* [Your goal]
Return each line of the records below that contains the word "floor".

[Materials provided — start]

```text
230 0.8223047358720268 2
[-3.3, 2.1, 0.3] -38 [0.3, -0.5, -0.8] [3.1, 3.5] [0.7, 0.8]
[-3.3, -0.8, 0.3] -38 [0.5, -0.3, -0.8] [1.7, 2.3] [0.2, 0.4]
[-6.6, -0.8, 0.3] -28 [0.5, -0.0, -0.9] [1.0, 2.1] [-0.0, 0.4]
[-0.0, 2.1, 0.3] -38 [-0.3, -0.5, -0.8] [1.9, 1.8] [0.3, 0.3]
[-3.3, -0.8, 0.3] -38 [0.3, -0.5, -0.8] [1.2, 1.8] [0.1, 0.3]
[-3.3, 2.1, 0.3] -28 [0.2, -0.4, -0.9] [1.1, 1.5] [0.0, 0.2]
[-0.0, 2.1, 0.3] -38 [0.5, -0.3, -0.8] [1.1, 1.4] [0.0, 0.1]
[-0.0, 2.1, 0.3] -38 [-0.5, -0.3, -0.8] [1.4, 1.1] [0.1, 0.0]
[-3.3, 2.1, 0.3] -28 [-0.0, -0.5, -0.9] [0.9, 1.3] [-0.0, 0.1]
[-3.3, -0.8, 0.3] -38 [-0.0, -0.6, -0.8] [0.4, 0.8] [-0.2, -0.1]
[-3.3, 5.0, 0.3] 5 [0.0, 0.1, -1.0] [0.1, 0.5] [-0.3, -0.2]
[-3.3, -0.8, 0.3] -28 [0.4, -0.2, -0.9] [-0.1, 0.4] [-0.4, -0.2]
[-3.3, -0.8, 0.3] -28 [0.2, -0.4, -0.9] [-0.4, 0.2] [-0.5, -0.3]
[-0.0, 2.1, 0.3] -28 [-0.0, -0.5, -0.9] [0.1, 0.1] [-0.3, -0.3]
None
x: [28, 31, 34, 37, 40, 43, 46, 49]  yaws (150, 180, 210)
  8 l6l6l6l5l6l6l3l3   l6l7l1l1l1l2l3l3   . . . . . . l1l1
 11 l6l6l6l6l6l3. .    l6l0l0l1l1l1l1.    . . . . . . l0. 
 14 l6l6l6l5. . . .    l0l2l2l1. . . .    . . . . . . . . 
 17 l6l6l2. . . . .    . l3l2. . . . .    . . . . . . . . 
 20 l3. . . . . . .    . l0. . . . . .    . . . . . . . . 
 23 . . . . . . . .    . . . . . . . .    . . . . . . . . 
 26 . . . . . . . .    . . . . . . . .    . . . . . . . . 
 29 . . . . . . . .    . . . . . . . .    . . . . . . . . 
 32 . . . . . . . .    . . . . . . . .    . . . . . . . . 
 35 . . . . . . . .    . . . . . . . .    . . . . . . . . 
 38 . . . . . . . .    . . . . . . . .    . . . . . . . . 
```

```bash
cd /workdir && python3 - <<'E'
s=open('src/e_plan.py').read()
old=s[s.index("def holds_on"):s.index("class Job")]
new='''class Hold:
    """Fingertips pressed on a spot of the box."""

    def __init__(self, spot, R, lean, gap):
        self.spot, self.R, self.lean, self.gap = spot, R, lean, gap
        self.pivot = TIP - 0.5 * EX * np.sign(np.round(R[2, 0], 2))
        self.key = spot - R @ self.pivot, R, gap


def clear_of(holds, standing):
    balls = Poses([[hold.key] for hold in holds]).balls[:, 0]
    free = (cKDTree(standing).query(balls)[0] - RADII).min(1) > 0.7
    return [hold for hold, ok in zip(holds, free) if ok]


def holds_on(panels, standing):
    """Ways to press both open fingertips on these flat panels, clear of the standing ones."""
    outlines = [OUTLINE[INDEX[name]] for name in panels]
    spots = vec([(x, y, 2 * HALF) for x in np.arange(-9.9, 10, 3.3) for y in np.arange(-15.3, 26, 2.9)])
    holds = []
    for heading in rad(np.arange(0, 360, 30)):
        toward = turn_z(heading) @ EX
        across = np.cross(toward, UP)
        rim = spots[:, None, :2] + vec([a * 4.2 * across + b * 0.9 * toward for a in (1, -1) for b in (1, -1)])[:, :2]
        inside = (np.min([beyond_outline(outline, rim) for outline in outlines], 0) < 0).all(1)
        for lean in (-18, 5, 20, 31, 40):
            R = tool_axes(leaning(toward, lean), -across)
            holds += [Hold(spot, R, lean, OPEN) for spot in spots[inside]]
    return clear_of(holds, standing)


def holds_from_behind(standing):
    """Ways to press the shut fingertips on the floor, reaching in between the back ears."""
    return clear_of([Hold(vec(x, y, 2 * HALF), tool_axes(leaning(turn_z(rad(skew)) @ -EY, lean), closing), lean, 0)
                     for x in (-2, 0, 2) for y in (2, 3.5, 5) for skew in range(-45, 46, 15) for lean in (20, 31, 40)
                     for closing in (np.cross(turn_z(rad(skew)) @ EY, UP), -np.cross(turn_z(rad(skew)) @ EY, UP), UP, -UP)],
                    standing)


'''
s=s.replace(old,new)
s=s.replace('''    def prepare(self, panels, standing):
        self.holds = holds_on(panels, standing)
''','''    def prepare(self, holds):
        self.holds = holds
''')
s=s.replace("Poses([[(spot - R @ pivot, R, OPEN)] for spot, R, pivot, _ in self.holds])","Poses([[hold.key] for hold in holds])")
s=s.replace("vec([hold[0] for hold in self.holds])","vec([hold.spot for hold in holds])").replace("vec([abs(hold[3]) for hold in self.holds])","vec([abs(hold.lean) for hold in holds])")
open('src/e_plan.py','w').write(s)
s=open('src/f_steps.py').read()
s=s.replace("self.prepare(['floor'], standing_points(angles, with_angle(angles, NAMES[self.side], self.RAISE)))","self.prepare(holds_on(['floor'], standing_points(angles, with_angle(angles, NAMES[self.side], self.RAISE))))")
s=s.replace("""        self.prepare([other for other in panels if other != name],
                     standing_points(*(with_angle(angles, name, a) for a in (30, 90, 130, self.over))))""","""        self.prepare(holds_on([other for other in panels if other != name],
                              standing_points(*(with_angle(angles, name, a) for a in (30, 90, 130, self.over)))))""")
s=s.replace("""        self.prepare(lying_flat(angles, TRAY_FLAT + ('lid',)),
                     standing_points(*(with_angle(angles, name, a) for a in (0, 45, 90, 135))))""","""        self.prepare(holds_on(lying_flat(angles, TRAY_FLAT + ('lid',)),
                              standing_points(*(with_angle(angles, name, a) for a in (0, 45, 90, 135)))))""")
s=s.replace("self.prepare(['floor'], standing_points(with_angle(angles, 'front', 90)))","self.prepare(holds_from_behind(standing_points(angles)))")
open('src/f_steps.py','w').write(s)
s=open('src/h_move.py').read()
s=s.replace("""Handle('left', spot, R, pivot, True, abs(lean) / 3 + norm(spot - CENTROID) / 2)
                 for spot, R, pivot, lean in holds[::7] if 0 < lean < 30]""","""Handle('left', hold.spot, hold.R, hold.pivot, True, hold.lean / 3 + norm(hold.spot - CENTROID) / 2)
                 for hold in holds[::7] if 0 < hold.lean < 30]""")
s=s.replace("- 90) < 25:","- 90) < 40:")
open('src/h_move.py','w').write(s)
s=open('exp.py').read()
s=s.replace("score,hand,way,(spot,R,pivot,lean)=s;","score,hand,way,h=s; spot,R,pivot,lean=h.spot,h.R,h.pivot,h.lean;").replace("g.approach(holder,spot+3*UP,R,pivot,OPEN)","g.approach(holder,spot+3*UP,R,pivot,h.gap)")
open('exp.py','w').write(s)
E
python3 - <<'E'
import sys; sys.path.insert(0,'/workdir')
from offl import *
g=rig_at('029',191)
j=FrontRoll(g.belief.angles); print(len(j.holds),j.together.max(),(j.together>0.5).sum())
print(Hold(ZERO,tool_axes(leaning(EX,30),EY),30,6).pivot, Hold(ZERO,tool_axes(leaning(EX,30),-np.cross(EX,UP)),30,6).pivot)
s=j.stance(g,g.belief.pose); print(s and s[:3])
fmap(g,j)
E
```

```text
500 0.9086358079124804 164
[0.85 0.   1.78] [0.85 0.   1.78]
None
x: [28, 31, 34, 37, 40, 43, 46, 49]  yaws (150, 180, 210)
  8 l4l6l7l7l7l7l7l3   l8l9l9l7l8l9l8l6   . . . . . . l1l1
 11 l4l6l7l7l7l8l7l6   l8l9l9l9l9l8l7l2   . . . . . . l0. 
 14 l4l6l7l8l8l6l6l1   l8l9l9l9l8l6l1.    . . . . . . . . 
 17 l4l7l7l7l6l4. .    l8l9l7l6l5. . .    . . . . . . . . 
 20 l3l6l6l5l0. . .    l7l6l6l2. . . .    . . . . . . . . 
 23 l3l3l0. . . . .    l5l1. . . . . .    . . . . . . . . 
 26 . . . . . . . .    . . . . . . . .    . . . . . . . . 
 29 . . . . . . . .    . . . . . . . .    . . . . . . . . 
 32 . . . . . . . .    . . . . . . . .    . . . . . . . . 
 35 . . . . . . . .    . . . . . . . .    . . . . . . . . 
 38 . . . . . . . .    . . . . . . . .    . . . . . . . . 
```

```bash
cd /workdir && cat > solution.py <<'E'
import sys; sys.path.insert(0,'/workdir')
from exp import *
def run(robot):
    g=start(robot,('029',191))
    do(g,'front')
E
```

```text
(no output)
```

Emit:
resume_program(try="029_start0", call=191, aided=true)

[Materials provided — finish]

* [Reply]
    """Ways to press the shut fingertips on the floor, reaching in between the back ears."""
s=s.replace("self.prepare(['floor'], standing_points(angles, with_angle(angles, NAMES[self.side], self.RAISE)))","self.prepare(holds_on(['floor'], standing_points(angles, with_angle(angles, NAMES[self.side], self.RAISE))))")
s=s.replace("self.prepare(['floor'], standing_points(with_angle(angles, 'front', 90)))","self.prepare(holds_from_behind(standing_points(angles)))")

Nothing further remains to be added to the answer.